徽宗在屋裏背著手兜了兩圈,此時屋裏有些安靜了。


    我又徐徐說道:“從頭開始說吧,梁山眾好漢,拋頭顱灑熱血,最後換來了什麽?”


    “那不是我的主意,是他們借我賜酒名義做的,而且我已經追封了爵位。”


    “追封了爵位能換迴來什麽?”我直接嗆了迴去。


    徽宗正要說話,我又說道:“此事已過去了,不提也罷。可是,你身邊為什麽隻有四大小人,你的忠君之臣都哪裏去了?”


    “哪四大小人?”徽宗迷茫的看著我。


    “這還用問嗎?你體察過民情嗎?都快編成歌謠了。打了桶(童),潑了菜(蔡),便是人間好世界,這你沒聽說過嗎?”
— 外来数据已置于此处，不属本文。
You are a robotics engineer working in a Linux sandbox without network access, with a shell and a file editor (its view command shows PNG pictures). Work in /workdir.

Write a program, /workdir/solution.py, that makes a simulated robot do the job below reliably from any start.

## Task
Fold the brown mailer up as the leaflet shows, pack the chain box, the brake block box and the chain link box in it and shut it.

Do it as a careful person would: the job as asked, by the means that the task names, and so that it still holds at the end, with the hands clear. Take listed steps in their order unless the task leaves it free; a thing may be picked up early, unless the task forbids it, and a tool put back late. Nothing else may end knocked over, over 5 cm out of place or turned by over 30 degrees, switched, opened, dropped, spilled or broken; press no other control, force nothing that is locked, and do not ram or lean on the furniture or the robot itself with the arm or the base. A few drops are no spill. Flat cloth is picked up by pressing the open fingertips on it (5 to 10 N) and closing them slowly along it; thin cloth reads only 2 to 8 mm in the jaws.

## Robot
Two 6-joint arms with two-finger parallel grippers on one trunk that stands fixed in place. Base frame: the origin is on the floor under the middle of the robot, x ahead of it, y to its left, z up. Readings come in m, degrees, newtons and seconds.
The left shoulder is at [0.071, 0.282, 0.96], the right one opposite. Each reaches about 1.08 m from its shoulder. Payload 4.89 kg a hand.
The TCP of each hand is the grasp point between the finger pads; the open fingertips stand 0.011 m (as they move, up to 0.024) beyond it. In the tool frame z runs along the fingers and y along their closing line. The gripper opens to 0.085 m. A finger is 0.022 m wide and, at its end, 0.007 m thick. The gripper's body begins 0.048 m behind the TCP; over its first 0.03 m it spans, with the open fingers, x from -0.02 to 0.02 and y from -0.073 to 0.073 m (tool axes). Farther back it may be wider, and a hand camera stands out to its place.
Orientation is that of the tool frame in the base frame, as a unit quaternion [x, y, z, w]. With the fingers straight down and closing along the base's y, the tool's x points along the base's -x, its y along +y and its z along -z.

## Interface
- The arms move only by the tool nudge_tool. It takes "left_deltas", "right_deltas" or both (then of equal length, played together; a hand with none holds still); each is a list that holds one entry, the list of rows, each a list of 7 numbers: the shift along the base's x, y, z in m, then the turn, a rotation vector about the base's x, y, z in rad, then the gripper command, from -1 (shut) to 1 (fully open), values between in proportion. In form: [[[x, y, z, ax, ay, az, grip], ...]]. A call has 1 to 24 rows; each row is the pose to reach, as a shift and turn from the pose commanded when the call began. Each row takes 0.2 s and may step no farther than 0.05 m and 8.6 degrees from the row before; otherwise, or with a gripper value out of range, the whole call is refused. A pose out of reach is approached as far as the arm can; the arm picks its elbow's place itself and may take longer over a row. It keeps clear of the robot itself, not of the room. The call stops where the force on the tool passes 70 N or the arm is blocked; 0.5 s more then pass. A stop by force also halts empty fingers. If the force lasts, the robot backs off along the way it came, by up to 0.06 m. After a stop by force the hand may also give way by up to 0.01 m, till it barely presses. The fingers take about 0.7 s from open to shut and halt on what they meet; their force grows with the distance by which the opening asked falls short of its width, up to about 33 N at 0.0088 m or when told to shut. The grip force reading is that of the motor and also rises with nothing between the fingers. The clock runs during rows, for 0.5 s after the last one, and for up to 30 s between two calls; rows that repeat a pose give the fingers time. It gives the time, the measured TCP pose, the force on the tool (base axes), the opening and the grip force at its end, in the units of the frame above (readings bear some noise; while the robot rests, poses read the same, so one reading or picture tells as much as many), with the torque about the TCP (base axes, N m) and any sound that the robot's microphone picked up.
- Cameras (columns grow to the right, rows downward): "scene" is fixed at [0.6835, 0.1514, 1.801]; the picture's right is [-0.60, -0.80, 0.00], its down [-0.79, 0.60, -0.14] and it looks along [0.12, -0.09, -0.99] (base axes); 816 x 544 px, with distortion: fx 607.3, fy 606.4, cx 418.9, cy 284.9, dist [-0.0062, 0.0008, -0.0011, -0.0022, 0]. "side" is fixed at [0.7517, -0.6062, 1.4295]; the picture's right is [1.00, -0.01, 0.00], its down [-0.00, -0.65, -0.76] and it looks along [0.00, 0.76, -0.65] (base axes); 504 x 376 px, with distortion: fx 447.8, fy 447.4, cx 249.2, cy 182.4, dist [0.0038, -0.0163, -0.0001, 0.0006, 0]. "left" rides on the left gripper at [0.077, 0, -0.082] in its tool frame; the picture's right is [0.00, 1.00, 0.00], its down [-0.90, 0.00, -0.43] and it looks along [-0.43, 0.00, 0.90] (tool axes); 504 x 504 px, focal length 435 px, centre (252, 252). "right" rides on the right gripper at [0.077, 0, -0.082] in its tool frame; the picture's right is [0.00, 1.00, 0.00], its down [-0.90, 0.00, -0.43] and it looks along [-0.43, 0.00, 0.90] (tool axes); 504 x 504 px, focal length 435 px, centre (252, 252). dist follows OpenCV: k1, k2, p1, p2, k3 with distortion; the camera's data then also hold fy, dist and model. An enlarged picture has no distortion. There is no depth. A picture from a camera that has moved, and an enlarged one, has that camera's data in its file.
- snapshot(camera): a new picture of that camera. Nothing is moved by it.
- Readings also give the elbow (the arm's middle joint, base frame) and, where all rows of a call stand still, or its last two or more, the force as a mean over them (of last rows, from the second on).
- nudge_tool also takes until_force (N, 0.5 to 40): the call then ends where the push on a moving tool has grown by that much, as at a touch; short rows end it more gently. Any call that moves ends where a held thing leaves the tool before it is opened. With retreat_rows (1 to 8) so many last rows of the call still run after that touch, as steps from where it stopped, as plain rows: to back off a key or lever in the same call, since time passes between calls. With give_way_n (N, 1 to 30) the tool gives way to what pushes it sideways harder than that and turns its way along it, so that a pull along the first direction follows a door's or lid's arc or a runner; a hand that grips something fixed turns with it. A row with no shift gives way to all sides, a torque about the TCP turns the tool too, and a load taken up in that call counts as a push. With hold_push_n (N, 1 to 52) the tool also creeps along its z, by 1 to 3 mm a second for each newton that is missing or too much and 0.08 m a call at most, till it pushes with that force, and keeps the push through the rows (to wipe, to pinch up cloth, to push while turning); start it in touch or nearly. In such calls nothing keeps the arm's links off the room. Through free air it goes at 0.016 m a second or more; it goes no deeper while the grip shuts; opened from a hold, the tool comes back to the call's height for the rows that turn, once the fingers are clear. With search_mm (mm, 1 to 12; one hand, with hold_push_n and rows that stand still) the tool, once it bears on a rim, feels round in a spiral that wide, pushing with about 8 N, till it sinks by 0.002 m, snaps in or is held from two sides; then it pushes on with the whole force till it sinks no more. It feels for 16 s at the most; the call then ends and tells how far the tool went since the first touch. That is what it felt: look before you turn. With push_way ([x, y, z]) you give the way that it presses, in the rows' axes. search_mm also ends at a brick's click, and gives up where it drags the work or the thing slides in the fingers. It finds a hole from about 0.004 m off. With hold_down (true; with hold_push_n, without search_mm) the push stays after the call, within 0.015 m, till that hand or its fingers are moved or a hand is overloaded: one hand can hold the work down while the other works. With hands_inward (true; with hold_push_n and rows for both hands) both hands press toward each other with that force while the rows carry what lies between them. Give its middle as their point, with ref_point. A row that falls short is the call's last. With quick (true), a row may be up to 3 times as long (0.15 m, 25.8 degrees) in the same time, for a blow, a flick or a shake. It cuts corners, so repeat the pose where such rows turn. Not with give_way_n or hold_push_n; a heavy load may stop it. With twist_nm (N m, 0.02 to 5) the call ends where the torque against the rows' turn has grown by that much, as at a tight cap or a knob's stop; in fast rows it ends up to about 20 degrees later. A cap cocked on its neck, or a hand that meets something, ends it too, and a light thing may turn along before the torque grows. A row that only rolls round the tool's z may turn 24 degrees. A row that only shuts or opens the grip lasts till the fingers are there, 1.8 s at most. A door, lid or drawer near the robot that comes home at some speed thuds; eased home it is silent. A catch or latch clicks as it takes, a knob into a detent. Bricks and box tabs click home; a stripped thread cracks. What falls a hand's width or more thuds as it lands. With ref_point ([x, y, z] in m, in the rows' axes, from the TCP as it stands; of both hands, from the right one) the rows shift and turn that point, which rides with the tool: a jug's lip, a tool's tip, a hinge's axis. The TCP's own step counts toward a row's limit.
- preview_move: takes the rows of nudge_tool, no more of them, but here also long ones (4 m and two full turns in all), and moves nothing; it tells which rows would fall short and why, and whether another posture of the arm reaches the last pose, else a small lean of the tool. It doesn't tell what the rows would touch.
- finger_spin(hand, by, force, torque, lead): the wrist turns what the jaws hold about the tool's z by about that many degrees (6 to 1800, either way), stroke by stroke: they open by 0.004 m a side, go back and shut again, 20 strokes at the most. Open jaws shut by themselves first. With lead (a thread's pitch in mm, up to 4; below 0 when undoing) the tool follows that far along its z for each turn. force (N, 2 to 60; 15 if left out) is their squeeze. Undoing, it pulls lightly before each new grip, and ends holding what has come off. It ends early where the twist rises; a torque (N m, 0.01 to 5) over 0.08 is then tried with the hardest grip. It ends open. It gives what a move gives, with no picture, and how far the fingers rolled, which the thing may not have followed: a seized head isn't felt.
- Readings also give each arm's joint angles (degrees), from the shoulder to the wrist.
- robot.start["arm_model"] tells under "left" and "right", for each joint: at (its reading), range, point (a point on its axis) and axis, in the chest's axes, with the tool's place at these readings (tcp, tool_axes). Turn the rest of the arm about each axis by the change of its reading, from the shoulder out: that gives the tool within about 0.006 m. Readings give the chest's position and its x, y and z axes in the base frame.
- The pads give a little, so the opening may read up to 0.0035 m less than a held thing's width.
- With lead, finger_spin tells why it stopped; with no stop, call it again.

    “蔡京、童貫、高俅、楊戩等人欺君罔上,惡貫滿盈!你是真不知道還是裝糊塗啊?”


    “我,我我…”徽宗支吾著。


    心想既然來了,索性一口氣全抖出來完吧。騰的一下起身又說:“我是養家軍了,可你知道為什麽嗎?我去了一趟金國啊!人家正在厲兵秣馬,不日將踏你河山啊!”


    徽宗再次倒吸一口涼氣!後退了兩步。


    我繼續說道:“金國細作現在布滿汴梁,不乏有人通敵賣國,你不整頓兵馬禦敵,還在受人挑唆著窩裏鬥。你有沒有想過,這樣的太平好日子還有幾天?”


    徽宗徹底癱軟了,這個文藝巔峰時期,重文抑武國度下的皇帝,瞬時無語了。


    他抬頭看看,說道:“我把全國軍權,交給你禦敵可好?”


    我愣了,心底疑問…徽宗這是怎麽了?為何如此瞧的起我,這讓我有點意外了……


    但又猛然搖頭說:“我做不了,官場不是我追求,即便做了,我死的更快!尤其是四大奸臣在。”


    他長籲一聲,“說這些又有何用,大宋不殺文官,這是祖訓。如今風氣已然如此,豈能是我一日可以挽迴的。”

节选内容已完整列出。